Participant Blogger #2

Our second participant blogger talks about a conflict resolution skills session on non-violent communication, and thinks about what she learnt about her own ways of dealing with conflict.

“This weekend we continued with the listening and communication workshops with Robert, the facilitator who was working along with us since the beginning.

“The workshops did not deal with the conflict in Western Sahara, but it covered the other, equally important aspect of this course: gaining communication and listening skills within a group for a proper, honest and efficient discussions later on. It also highlights and explains the many unnecessary conflicts and disagreements created by the lack of proper communication between the different parties.

“In the afternoon session on Saturday we had a workshop called NVC, standing for: Non Violent Communication.  With Robert, we focused a lot on our habits of communicating violently, diagnosing people, making judgements, blaming, and demanding our needs and desires; with no intention to listen to the other side’s needs and desires.

“The interesting and very practical part of this workshop was dealing with the role plays and the real life situations where we tend to “disconnect” from the other side through violent messages, thus we get misunderstood, and that usually creates a conflict.

“I was very surprised by discovering such methods of communication, they are, after all basic skills of communication that make perfect sense, and we probably know them, unfortunately deeply in our unconscious mind! I was so sad, happy and thrilled at the same time by the fact that such simple roles can make such difference in human communication. I was sad to realize that I actually tend to be a very impulsive, central person who complains and criticizes and constantly demands my own needs.  Not that I am a bad person, I just did not get to realize that it is indeed a main source of my daily conflicts. Nevertheless, I was very thrilled to gain such knowledge and finally be aware of it, it is just so great to realize such thing.
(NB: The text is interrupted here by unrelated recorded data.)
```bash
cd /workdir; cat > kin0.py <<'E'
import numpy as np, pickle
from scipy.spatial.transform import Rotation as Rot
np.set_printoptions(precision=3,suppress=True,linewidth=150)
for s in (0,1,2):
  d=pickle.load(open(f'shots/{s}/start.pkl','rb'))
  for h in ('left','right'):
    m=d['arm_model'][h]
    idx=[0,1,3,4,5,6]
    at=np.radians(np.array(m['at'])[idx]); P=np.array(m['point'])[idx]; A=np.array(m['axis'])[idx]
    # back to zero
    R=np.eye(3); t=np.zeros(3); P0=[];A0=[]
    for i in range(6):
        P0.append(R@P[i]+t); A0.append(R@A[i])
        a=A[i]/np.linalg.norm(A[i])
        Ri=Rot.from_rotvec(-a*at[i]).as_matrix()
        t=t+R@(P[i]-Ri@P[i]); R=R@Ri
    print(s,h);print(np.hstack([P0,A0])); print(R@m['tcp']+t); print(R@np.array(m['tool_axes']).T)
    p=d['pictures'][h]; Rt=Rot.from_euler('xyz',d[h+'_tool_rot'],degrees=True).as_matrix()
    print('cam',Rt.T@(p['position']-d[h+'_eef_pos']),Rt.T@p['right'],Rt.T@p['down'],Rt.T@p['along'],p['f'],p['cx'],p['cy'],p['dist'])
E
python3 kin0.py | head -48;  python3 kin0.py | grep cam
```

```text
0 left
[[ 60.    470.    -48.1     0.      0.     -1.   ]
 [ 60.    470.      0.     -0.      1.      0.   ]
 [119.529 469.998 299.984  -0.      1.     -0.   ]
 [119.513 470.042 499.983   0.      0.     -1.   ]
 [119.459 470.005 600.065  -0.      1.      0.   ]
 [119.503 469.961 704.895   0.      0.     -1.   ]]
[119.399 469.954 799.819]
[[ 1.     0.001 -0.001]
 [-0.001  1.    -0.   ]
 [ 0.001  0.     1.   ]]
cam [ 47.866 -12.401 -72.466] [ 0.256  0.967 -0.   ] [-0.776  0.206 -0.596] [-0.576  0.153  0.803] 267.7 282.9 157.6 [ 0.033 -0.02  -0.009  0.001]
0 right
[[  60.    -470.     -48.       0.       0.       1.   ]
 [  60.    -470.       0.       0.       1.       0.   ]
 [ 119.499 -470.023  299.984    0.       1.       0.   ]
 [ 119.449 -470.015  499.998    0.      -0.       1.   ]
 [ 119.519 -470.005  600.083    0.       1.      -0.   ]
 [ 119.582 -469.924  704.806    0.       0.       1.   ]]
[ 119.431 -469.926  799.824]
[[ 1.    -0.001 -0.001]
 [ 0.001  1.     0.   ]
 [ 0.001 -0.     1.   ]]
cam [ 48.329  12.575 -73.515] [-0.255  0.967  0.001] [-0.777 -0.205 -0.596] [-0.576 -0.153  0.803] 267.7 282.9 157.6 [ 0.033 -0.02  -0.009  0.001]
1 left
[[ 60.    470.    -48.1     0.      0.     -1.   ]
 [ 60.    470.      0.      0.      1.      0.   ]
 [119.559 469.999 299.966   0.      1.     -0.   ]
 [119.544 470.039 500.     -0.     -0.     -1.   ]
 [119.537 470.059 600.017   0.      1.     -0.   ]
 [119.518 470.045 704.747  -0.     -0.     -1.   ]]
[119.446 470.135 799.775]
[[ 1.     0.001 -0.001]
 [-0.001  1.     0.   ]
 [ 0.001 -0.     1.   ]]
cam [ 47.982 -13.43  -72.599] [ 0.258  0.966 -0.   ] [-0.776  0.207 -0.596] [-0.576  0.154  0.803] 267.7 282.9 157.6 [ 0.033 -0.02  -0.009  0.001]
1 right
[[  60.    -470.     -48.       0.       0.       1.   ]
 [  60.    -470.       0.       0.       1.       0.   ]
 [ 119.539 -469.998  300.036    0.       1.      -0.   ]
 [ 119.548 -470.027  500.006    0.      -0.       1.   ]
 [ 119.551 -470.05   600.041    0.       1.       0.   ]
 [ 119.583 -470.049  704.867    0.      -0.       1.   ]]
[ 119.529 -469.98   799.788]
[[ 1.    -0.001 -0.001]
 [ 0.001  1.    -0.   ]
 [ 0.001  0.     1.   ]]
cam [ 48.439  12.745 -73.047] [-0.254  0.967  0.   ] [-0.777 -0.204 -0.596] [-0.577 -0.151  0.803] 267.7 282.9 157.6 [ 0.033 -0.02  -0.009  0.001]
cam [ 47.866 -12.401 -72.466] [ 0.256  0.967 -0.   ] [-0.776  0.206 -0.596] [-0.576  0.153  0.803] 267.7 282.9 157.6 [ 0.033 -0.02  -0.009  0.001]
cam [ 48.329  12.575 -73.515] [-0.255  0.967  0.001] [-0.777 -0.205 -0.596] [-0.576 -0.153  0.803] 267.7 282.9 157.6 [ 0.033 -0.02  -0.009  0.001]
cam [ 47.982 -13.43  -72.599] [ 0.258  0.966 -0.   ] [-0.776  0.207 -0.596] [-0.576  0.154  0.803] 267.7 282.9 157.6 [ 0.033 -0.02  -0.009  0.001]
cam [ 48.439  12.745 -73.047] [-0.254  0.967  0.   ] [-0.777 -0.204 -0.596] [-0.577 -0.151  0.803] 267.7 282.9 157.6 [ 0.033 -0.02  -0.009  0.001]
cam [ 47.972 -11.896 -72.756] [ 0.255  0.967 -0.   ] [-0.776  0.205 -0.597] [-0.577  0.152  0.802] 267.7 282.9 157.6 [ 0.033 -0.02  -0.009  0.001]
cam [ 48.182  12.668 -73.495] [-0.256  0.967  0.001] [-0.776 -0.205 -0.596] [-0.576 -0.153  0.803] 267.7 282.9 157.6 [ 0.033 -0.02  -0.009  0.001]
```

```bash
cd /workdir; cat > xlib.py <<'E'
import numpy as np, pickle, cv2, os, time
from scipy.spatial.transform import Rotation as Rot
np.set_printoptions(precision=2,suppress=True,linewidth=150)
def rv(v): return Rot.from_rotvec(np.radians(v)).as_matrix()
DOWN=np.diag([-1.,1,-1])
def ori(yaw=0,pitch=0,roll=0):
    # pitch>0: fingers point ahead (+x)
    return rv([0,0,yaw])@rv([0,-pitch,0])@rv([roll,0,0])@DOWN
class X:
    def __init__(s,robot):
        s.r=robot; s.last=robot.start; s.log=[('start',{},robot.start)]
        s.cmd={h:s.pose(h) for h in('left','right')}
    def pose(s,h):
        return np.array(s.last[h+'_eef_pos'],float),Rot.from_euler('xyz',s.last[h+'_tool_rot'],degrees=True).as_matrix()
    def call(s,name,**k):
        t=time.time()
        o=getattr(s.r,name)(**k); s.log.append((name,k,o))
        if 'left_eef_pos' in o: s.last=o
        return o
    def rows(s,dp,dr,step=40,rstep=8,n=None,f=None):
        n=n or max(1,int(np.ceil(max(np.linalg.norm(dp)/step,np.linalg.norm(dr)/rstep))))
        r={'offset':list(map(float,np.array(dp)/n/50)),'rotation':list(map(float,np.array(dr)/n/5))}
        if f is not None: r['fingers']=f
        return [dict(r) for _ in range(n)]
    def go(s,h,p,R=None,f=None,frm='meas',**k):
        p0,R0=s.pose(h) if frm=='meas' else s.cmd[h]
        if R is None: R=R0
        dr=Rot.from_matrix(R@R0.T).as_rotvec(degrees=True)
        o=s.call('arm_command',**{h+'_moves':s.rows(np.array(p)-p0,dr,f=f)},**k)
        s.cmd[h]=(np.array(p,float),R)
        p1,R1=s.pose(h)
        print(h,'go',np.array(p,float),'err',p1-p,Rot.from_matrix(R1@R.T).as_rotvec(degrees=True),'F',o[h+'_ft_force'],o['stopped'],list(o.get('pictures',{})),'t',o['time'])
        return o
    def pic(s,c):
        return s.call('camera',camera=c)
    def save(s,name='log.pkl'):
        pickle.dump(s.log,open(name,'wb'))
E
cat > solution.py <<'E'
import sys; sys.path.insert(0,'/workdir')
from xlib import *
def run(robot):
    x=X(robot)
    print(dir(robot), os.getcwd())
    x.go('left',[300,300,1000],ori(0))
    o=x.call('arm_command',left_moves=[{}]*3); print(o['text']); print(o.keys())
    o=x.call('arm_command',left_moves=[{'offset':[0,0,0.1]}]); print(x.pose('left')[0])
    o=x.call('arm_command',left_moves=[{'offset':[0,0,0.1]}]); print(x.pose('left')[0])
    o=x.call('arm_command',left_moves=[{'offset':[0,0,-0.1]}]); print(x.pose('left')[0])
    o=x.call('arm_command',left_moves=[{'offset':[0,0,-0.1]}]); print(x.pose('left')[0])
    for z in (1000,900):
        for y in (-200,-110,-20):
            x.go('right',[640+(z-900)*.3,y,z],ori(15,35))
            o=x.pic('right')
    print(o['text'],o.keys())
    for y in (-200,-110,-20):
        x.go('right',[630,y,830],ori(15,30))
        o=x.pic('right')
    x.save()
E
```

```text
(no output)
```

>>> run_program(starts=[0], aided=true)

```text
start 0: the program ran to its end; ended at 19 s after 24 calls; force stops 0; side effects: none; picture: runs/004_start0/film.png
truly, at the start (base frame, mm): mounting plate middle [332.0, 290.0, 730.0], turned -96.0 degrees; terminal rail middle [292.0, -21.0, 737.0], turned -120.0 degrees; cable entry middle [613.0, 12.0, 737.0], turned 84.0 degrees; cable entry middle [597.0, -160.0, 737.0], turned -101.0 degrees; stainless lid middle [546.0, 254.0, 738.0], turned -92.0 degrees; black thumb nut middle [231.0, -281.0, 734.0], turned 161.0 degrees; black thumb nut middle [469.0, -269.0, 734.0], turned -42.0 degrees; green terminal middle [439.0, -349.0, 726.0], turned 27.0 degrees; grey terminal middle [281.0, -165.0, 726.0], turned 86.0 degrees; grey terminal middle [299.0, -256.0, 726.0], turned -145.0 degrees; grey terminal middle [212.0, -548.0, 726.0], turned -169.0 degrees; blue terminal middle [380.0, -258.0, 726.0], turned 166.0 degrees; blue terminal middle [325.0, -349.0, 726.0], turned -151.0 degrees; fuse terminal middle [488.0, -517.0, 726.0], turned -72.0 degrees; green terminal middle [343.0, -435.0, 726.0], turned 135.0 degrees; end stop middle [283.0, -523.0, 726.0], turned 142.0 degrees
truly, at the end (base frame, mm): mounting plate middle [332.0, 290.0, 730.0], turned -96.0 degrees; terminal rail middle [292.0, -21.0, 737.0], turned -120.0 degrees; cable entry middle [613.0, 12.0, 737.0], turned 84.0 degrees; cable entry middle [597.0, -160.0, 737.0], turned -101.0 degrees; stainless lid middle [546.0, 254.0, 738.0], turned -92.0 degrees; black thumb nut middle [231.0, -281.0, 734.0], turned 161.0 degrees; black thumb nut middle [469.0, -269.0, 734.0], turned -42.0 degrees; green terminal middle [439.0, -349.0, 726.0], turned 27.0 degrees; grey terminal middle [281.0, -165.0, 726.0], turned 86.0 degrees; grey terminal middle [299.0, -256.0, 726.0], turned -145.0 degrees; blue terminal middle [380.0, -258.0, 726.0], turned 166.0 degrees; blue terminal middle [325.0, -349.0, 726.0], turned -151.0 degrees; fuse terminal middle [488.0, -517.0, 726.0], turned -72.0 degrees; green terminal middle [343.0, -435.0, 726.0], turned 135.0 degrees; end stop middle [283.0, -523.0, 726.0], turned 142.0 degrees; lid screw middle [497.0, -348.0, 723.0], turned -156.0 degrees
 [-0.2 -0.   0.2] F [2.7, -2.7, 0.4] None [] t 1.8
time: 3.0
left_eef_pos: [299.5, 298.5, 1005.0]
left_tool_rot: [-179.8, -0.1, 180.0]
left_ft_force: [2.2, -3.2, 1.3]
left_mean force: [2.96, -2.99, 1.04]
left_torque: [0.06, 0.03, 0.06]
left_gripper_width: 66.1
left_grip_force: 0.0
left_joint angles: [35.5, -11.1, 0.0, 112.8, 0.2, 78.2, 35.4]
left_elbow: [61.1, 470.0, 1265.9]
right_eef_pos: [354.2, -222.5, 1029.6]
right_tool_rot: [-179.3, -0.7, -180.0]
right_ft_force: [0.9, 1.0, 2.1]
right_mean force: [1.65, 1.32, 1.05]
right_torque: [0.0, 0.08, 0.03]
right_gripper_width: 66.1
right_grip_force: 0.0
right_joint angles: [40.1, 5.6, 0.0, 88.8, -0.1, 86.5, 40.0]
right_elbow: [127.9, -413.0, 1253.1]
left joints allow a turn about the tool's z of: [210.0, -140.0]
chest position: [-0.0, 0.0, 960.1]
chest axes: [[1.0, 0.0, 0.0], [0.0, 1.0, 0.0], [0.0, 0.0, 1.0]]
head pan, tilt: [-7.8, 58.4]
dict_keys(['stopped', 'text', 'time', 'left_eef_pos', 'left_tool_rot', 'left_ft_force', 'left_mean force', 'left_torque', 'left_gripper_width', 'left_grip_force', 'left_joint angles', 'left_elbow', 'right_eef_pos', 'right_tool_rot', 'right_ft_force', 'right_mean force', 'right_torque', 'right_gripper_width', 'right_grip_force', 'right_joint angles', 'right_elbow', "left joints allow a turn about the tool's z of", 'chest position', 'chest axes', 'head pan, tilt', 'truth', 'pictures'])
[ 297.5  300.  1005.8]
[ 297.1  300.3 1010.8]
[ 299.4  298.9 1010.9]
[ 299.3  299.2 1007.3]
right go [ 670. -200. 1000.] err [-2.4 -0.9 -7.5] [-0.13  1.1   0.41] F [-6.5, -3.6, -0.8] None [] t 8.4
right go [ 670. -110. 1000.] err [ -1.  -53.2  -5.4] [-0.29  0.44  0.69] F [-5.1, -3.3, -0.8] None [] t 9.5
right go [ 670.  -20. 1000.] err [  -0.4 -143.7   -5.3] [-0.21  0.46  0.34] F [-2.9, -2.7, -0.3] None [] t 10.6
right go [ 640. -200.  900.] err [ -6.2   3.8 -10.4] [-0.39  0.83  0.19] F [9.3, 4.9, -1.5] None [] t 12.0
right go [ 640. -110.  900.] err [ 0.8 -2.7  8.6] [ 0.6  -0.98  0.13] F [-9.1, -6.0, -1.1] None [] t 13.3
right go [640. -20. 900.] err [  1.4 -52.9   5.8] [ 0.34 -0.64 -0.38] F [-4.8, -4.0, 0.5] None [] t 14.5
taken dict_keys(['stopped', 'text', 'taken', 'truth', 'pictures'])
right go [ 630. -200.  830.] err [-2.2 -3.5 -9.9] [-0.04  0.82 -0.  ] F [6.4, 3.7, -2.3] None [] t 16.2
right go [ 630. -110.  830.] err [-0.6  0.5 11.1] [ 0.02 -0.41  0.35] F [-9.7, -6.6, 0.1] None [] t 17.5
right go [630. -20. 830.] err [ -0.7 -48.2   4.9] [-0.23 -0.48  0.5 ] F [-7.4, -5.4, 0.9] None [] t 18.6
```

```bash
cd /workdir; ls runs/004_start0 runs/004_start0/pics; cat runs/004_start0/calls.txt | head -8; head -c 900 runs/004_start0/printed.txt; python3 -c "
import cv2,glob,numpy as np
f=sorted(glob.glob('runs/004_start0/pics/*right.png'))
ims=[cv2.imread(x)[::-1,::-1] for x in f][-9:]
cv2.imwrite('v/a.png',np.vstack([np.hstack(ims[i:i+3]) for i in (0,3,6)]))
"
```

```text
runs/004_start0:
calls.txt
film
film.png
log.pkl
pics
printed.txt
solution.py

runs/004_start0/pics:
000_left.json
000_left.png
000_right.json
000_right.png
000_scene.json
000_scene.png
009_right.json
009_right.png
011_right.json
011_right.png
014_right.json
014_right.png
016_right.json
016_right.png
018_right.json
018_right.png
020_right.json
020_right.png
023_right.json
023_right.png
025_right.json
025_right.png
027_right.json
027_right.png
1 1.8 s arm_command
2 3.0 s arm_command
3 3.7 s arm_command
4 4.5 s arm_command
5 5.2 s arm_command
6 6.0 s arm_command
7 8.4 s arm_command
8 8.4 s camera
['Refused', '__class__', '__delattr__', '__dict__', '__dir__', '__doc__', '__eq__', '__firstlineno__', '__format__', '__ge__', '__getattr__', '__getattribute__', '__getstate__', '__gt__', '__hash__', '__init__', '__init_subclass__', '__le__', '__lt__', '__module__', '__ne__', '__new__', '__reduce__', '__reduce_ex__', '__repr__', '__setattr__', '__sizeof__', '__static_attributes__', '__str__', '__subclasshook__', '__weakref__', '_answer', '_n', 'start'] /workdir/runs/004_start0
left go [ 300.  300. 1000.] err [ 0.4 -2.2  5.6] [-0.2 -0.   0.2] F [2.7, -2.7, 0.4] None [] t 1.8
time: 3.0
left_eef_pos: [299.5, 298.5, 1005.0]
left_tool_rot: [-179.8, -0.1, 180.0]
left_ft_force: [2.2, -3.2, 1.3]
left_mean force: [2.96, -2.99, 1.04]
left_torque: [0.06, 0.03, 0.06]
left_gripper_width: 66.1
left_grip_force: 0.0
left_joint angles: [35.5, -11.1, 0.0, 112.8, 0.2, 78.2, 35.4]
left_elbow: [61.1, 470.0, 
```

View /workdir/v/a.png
“You just have to observe and not diagnose, share your feelings honestly, your needs and your request in order to fulfil them. Don’t demand them, ask for them. Soon you will find that you actually connected with the other side, and in return you will know more about their feelings, needs and requests, peacefully, the messages are over much clearer and conflicts are avoided. Simply beautiful, this method, I hope I will be aware enough all the time to use it.

“After the session, another participant from Norway and I went to play volleyball with Japanese girls, Russian guys and a British leader. It was fun, sunny and fresh.

“At night we went to a karaoke night, we participated with a song, we cheered others, we sang along and danced. Every day, and every single small event that we are having, we are getting much closer as a group, to make the experience even more enjoyable and exciting. I am looking forward for every coming day to explore, learn and have fun.”